Aux termes de ses conclusions notifiées par RPVA le 12 janvier 2024 auxquelles en application de l'article 455 du code de procédure civile il est renvoyé pour un plus ample exposé de ses moyens, Monsieur [H] [E] demande à la cour :

DE CONFIRMER le jugement rendu par le Conseil de prud'hommes de REIMS le 9 février 2023 en toutes ses dispositions, sauf en ce qu'il l'a débouté de ses demandes plus amples ou contraires ;

En conséquence,

D'INFIRMER le jugement entrepris en ses dispositions relatives à l'indemnité allouée pour licenciement sans cause réelle et sérieuse, au travail dissimulé, aux dommages et intérêts pour exécution déloyale et rupture brutale et vexatoire du contrat de travail, aux dommages et intérêts pour violation du repos dominical, du repos journalier, du repos hebdomadaire, de la durée du travail de nuit et des temps de pause, et aux frais irrépétibles de première instance,

Statuant à nouveau dans la limite de ces chefs, à défaut d'appel incident de la société JLN DISTRIBUTION, et y ajoutant,

DE REQUALIFIER le contrat à durée indéterminée à temps partiel le liant à la société JLN DISTRIBUTION en contrat à durée indéterminée à temps complet à compter du mois d'août 2020 ;

DE CONDAMNER la société JLN DISTRIBUTION à lui payer les sommes suivantes :

. 3 201,98 euros à titre d'indemnité pour licenciement sans cause réelle sérieuse,

. 9 605,94 euros à titre d'indemnité forfaitaire pour travail dissimulé,

. 10'000 euros à titre de dommages et intérêts pour violation du repos dominical, du repos journalier, du repos hebdomadaire, de la durée du travail de nuit et des temps de pause,

. 8 000 euros à titre de dommages et intérêts pour exécution déloyale et rupture brutale et vexatoire du contrat de travail,

. 5 000 euros au titre des frais irrépétibles de première instance et d'appel

DE DÉBOUTER la société JLN DISTRIBUTION de toutes ses demandes plus amples ou contraires ;

CONDAMNER la société JLN DISTRIBUTION aux dépens d'appel ;

Aux termes de ses conclusions notifiées par RPVA le 7 septembre 2023, auxquelles en application de l'article 455 du code de procédure civile il est renvoyé pour un plus ample exposé de ses moyens, la société JNL DISTRIBUTION demande à la cour :

DE CONFIRMER en toutes ses dispositions le jugement prononcé par le Conseil de Prud'hommes de REIMS le 9 février 2023 ;

DE CONDAMNER Monsieur [H] [E] à lui payer la somme de 2 000 euros au titre des dispositions de l'article 700 du code de procédure civile ;

DE CONDAMNER Monsieur [H] [E] aux dépens ;

Motifs :

A titre liminaire il convient de préciser que, compte tenu des règles d'effet dévolutif prévues par les articles 561 et suivants du code de procédure civile, la cour d'appel n'est saisie que de l'appel portant sur le quantum des dommages et intérêts dus en réparation du licenciement sans cause réelle et sérieuse, sur l'indemnité de travail dissimulé, les dommages et intérêts pour violation des règles relatives à la durée du travail, les dommages et intérêts pour exécution déloyale du contrat de travail et rupture vexatoire et les frais irrépétibles.
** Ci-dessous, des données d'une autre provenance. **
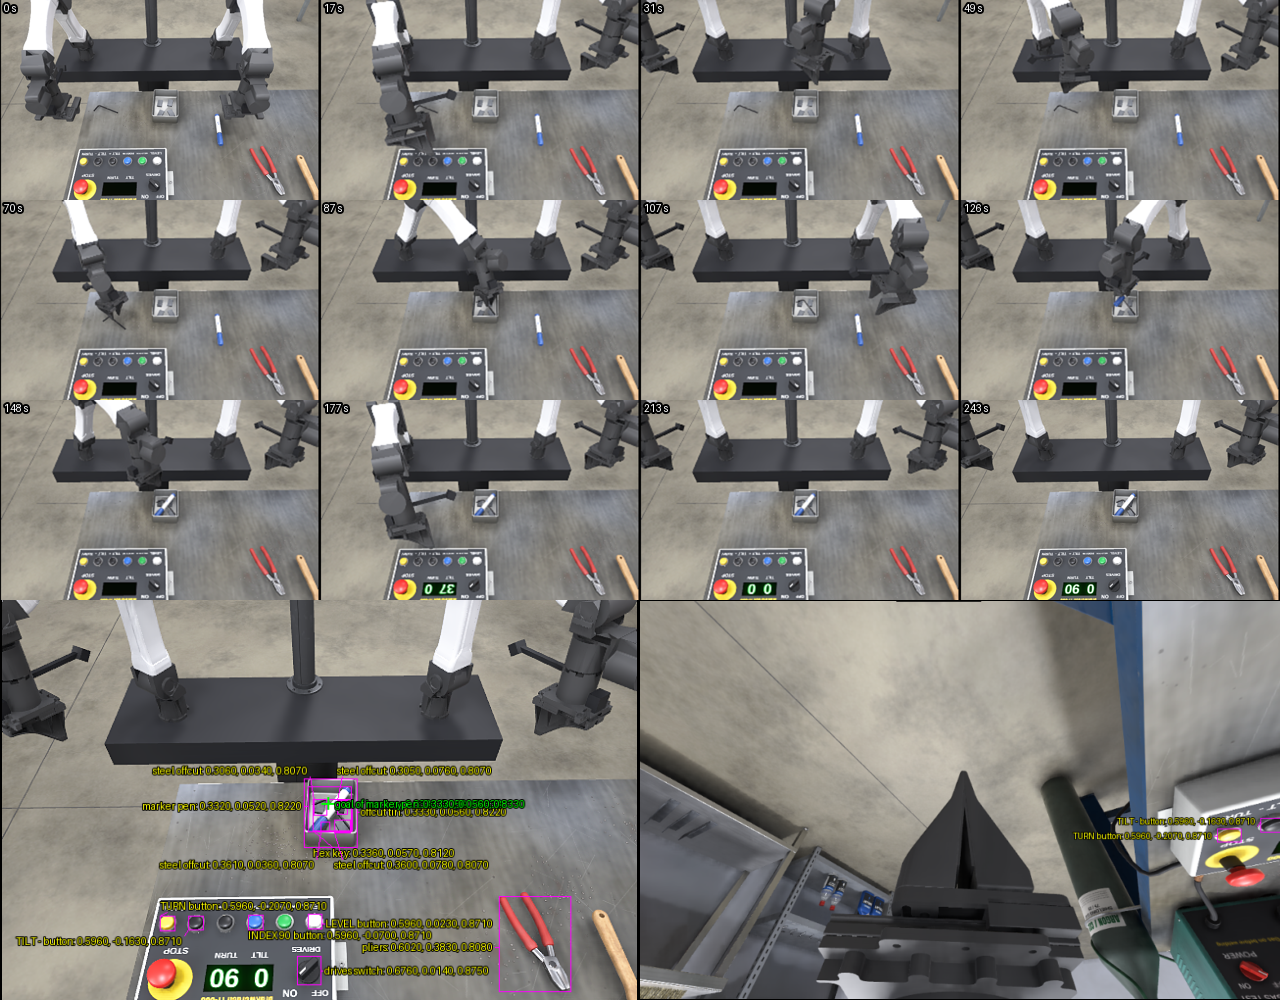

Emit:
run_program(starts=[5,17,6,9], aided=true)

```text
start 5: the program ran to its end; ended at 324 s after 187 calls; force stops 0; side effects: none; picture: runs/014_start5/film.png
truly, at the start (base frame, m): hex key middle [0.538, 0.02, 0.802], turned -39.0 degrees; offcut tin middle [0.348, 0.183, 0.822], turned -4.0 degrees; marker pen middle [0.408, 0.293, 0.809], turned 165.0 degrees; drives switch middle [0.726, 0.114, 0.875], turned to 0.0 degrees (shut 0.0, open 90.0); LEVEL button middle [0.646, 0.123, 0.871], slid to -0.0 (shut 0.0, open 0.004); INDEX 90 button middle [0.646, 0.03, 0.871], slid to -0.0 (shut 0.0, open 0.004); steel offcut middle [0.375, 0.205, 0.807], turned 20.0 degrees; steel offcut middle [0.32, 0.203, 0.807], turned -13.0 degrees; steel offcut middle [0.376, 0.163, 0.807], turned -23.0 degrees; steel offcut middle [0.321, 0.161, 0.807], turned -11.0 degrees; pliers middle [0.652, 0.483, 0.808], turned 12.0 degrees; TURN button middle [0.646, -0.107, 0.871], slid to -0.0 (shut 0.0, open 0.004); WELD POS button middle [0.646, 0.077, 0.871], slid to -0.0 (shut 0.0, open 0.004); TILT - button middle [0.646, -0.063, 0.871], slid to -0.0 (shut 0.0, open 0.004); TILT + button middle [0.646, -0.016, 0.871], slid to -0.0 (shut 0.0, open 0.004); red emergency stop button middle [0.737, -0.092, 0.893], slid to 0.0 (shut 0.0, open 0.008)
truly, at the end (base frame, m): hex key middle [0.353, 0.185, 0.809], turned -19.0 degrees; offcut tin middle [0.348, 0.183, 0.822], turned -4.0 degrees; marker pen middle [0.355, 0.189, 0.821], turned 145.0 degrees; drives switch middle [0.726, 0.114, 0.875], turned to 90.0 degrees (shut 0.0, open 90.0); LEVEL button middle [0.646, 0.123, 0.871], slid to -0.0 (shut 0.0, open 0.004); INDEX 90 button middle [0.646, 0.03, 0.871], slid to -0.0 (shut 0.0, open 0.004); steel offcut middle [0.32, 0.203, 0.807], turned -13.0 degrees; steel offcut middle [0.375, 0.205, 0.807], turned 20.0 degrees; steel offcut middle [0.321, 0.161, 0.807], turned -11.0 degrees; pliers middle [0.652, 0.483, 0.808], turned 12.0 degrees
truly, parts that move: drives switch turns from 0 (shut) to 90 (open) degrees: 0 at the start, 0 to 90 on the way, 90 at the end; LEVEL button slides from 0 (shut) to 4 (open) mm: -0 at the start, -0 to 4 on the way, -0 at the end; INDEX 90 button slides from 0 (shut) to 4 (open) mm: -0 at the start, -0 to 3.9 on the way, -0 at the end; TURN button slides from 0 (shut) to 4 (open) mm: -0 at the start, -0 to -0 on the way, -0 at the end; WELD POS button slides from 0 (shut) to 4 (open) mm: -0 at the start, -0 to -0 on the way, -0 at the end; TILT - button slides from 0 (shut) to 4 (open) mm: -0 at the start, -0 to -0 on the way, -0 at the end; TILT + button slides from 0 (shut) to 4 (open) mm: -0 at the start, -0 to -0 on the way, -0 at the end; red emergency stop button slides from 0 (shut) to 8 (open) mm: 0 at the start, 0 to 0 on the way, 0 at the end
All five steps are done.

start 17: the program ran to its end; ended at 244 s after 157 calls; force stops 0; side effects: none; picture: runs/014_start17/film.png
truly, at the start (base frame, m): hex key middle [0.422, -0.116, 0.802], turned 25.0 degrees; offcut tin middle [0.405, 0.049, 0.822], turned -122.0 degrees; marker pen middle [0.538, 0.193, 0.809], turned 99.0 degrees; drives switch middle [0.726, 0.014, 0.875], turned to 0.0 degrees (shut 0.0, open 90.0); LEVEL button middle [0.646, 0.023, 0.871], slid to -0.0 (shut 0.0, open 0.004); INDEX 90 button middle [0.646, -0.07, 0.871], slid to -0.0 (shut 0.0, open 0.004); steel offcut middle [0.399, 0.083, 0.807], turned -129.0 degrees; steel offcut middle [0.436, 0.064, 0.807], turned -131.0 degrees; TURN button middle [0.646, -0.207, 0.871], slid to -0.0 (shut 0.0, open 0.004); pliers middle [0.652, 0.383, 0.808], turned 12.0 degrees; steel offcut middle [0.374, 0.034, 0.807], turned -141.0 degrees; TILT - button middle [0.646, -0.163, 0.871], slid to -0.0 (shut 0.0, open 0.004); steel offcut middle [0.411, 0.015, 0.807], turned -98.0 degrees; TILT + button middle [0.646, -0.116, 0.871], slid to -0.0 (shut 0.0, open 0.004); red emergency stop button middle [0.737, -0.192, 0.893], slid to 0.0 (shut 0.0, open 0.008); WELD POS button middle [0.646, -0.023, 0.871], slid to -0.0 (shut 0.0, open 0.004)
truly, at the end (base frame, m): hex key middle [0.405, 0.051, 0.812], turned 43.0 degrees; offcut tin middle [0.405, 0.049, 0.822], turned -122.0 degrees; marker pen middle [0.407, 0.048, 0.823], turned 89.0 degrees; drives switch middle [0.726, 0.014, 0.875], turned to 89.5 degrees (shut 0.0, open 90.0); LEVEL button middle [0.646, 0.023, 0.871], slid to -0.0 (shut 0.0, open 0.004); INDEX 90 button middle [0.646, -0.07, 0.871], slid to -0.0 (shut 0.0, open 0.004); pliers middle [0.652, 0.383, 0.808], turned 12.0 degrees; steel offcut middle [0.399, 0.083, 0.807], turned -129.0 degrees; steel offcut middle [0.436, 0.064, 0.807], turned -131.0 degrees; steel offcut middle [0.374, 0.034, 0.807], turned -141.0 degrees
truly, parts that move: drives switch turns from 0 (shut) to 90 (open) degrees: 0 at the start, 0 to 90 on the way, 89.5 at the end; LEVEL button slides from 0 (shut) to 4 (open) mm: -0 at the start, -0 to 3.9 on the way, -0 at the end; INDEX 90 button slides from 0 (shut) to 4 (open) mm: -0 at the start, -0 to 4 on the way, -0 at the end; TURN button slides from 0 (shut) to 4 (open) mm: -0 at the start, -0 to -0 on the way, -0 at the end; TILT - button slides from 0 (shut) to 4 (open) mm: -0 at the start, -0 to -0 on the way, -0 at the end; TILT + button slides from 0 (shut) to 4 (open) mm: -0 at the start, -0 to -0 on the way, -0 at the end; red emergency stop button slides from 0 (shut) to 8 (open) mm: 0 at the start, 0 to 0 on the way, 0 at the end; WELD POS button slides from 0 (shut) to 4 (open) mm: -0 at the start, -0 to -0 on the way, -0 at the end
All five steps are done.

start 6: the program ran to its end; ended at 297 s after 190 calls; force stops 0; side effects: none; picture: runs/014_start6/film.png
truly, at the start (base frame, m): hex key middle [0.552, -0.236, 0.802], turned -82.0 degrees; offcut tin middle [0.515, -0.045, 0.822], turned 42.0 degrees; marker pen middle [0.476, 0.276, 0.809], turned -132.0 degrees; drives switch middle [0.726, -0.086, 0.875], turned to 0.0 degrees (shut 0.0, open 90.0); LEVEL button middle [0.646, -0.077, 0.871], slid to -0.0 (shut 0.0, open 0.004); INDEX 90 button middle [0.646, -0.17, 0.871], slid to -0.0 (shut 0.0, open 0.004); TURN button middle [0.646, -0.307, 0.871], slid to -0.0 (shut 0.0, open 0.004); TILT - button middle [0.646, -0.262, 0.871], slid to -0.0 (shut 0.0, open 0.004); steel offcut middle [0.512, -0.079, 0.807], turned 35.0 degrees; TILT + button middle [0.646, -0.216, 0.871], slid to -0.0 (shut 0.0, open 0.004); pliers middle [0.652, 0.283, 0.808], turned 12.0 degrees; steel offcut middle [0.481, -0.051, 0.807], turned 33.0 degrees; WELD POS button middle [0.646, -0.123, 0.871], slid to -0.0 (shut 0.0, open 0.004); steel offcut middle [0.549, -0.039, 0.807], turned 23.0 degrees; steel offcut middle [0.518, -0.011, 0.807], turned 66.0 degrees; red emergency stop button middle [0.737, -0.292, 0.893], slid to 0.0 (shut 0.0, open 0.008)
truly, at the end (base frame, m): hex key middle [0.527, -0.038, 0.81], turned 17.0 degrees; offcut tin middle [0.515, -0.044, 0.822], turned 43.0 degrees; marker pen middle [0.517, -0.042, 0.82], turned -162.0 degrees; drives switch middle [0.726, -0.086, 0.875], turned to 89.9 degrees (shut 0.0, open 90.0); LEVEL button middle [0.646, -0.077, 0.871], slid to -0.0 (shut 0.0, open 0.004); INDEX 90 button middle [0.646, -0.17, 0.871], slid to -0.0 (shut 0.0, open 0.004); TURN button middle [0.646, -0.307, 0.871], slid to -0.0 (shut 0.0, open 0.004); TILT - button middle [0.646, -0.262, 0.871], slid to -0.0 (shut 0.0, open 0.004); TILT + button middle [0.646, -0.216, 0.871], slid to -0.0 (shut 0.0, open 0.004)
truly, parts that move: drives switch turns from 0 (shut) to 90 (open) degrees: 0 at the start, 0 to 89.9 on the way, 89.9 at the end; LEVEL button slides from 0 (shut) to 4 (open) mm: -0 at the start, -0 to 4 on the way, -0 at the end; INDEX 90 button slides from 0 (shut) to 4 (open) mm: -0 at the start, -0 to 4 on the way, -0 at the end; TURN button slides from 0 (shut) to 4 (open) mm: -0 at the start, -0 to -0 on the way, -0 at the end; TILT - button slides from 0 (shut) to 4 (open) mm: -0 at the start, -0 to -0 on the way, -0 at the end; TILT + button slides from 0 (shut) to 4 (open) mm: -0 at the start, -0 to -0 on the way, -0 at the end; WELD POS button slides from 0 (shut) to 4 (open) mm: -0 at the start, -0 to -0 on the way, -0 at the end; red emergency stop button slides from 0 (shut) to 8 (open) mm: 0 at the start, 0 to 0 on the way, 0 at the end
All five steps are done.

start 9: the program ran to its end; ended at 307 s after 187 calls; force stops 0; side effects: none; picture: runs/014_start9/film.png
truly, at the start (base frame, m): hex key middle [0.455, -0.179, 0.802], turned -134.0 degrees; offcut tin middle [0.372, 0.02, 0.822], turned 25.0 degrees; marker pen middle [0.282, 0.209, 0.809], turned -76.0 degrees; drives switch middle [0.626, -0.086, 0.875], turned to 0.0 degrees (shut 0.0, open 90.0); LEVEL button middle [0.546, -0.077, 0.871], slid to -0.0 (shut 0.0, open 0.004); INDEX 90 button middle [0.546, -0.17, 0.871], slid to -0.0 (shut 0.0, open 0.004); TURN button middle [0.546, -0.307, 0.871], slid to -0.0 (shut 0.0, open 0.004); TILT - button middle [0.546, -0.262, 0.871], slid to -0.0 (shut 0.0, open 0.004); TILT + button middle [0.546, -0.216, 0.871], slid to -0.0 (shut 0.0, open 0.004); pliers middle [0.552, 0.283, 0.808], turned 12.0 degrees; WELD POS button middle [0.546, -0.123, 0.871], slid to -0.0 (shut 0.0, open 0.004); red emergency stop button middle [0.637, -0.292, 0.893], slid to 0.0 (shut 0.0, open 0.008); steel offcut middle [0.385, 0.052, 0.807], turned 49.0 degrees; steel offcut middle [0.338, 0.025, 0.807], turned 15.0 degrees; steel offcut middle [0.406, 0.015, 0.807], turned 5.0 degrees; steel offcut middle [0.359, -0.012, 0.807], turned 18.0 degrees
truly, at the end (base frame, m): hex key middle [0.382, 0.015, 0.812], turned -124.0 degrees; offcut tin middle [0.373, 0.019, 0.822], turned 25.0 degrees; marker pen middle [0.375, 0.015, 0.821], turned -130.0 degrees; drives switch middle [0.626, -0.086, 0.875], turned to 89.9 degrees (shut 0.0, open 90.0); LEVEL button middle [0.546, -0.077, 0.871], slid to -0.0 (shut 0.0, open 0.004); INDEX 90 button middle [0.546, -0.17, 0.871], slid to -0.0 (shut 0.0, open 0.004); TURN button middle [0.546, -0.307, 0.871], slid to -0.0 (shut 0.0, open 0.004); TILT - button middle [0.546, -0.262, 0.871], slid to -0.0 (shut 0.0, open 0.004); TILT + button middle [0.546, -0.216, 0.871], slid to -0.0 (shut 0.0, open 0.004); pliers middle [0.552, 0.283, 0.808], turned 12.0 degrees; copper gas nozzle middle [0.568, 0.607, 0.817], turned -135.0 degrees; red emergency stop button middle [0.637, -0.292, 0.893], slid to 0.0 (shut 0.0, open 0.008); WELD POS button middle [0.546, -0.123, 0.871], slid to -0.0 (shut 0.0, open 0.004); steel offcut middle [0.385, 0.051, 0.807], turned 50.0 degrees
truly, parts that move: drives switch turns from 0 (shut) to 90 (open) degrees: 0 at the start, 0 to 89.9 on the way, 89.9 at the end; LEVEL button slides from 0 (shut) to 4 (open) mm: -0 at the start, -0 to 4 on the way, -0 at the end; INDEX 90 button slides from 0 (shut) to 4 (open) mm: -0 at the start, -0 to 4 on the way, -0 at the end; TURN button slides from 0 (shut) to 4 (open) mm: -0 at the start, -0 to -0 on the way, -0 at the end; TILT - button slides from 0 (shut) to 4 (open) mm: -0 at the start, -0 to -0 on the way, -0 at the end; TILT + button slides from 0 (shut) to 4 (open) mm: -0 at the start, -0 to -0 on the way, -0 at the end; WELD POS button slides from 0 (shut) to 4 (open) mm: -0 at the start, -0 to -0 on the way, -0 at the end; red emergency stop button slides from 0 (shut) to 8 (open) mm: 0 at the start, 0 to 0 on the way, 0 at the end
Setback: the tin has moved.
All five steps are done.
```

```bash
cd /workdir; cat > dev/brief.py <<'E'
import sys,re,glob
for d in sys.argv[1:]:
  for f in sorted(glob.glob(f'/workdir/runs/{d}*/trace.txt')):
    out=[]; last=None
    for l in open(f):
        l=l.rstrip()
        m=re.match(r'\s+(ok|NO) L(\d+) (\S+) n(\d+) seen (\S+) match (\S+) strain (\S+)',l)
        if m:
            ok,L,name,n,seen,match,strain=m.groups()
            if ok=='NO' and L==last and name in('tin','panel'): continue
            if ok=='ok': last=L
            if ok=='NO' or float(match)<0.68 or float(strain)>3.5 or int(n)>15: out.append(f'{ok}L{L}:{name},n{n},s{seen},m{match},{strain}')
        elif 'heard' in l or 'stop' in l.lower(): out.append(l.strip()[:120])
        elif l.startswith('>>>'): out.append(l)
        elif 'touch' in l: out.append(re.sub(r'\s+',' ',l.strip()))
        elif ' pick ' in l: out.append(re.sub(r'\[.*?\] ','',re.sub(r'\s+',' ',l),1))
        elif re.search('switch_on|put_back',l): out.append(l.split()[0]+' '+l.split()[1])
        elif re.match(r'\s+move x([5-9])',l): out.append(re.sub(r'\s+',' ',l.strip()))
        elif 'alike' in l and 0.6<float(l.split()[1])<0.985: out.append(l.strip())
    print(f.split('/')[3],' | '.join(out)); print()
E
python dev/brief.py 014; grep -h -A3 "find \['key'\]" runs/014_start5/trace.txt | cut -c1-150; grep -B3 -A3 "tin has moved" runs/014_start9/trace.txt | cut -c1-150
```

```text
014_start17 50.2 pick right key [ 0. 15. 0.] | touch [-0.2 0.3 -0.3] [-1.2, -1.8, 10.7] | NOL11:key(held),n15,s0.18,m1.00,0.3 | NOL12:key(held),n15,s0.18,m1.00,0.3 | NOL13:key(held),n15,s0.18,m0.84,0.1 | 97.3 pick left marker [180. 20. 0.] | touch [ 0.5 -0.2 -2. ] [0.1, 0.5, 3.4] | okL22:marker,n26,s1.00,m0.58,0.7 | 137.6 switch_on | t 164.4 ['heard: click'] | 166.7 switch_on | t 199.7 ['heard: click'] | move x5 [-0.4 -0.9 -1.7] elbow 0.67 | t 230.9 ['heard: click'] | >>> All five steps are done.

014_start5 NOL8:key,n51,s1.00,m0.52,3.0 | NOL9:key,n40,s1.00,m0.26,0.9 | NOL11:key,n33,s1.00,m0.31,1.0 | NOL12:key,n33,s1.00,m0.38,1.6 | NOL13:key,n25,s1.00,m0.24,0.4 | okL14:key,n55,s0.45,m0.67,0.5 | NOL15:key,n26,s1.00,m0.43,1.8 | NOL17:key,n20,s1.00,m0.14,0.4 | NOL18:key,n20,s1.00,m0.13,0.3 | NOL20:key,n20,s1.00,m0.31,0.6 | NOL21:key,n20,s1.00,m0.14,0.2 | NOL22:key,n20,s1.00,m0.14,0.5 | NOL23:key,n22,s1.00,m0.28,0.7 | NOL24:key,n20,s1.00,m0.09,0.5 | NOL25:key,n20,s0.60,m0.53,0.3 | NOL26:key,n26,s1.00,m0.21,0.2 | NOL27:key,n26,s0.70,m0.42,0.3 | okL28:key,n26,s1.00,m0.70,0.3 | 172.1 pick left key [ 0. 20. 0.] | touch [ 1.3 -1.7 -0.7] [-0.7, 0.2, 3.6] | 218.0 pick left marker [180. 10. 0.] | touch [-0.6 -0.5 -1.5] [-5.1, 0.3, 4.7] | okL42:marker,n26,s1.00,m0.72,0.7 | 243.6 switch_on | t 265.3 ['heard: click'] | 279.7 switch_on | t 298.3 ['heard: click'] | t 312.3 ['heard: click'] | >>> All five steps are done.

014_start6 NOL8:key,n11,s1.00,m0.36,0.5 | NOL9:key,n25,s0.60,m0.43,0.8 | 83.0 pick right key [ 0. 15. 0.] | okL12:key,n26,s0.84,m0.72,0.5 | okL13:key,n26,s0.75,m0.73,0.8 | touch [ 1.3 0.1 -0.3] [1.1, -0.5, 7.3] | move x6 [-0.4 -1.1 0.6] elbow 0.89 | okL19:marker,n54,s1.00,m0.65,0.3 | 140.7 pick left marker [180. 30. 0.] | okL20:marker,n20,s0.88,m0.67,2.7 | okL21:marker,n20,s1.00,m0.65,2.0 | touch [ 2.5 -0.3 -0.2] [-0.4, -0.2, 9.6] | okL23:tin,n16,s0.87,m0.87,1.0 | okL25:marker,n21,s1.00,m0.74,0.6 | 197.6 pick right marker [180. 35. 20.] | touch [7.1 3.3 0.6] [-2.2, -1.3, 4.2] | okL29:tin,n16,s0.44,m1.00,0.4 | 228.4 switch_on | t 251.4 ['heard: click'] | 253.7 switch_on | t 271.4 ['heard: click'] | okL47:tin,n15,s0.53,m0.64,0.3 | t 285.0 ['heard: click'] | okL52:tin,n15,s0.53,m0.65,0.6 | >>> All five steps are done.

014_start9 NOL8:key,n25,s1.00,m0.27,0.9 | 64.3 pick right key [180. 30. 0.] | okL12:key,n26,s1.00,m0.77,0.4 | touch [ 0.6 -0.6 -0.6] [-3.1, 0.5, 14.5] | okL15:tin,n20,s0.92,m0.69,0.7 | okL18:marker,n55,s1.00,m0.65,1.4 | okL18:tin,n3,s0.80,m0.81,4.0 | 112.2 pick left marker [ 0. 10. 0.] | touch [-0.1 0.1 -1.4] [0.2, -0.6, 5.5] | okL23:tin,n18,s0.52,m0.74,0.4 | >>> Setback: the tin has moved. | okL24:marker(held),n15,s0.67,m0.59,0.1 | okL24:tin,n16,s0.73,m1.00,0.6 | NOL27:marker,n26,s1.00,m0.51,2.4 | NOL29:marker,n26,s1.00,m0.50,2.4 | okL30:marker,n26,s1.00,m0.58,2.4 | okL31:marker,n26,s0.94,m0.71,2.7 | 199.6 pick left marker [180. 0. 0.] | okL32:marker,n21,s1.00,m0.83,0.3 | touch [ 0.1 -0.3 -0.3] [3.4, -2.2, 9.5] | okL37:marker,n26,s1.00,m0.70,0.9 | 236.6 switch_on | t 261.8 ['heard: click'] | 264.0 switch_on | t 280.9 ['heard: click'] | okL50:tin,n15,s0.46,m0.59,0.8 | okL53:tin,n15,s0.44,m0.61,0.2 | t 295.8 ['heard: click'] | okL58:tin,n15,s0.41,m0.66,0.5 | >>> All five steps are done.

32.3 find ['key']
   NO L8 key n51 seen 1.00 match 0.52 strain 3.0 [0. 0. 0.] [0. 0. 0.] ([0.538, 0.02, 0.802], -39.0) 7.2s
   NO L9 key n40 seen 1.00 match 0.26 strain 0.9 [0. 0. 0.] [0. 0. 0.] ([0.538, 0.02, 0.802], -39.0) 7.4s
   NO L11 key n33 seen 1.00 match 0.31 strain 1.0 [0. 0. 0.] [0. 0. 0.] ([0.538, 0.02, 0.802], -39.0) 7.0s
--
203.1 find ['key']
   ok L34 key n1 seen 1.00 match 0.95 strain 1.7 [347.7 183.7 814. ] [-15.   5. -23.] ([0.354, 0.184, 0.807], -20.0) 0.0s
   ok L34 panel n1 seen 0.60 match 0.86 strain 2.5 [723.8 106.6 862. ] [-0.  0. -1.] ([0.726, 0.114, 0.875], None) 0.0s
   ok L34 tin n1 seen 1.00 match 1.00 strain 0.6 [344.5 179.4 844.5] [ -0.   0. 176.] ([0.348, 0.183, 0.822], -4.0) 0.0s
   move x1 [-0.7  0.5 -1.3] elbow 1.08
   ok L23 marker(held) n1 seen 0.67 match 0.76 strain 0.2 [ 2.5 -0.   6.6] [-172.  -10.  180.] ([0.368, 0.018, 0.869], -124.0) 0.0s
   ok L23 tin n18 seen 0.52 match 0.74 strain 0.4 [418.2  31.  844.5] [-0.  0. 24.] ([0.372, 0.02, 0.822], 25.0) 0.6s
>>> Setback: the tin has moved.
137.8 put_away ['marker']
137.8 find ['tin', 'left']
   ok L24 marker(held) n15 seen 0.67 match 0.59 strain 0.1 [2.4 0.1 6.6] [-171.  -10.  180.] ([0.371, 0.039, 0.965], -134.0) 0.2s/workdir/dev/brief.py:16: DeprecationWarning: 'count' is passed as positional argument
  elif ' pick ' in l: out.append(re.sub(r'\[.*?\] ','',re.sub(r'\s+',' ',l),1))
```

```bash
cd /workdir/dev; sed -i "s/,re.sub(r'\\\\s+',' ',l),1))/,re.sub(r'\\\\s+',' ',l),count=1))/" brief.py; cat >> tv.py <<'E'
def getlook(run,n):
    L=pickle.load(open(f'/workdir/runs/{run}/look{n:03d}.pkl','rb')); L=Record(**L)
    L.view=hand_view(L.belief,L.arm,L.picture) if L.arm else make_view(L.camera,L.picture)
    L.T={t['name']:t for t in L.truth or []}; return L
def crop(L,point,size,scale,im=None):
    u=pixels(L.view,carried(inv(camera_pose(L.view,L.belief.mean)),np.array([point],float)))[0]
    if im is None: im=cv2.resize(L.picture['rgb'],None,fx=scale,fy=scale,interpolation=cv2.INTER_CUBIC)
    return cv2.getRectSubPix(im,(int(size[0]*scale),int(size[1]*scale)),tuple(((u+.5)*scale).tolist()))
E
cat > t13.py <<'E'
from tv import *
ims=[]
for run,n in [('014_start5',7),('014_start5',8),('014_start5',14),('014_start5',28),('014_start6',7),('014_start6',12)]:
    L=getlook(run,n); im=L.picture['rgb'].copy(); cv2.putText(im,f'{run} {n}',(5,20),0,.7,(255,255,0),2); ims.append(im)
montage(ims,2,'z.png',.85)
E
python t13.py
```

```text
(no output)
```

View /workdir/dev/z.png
Par ailleurs, si le premier juge, dans les motifs du jugement a requalifié le contrat de travail à durée indéterminée à temps partiel en contrat à durée indéterminée à temps complet à compter du mois d'août 2020 et fait droit au rappel de salaires subséquent, cette requalification n'apparaît pas distinctement dans le dispositif du jugement.

En conséquence il y a lieu d'ajouter, dans le dispositif de l'arrêt, la requalification dont le premier juge a omis de reprendre les termes dans son dispositif et qui n'est pas contestée par l'intimée à hauteur d'appel.

Sur le quantum des dommages et intérêts pour licenciement sans cause réelle et sérieuse

Monsieur [H] [E] affirme que le premier juge n'a pas fait une exacte appréciation de son préjudice. Il expose qu'il a été licencié quelques jours seulement après avoir annoncé à son employeur la naissance de son enfant, qu'il n'a été indemnisé par Pôle emploi qu'à compter du 16 avril 2021 et qu'au jour du jugement de première instance il n'avait toujours pas retrouvé d'emploi stable, ne parvenant qu'à obtenir des contrats à durée déterminée à temps partiel.

La société JNL DISTRIBUTION répond que le salarié, en application de l'article L 1235-3 du code du travail, ne peut recevoir qu'une indemnité comprise entre un et deux mois de salaire maximum.

Au moment de son licenciement, Monsieur [H] [E] était âgé de 24 ans et son ancienneté était de 1 an et 2 mois.

Il produit aux débats des contrats à durée déterminée signés avec une entreprise de nettoyage.

Le conseil de prud'hommes a fait une exacte appréciation de son préjudice. Le jugement de première instance sera confirmé de ce chef.

Sur l'indemnité de travail dissimulé

Monsieur [H] [E] affirme que la société JNL DISTRIBUTION, sur la période courant du 1er avril 2020 au 31 mai 2020, s'est intentionnellement livrée à une fraude à l'activité partielle en le plaçant en activité partielle tout en lui imposant de poursuivre normalement l'exécution de ses fonctions au sein de la station-service.

Il souligne que la société JNL DISTRIBUTION n'a régularisé ses déclarations d'activité partielle auprès de l'URSSAF qu'au mois d'octobre 2021, postérieurement à la saisine du conseil de prud'hommes et à l'audience du bureau de conciliation et d'orientation et à la suite d'un contrôle.

Il affirme que ce sont au total 179 heures de travail sur une période de deux mois que la société JNL DISTRIBUTION a faussement déclarées comme étant non travaillées.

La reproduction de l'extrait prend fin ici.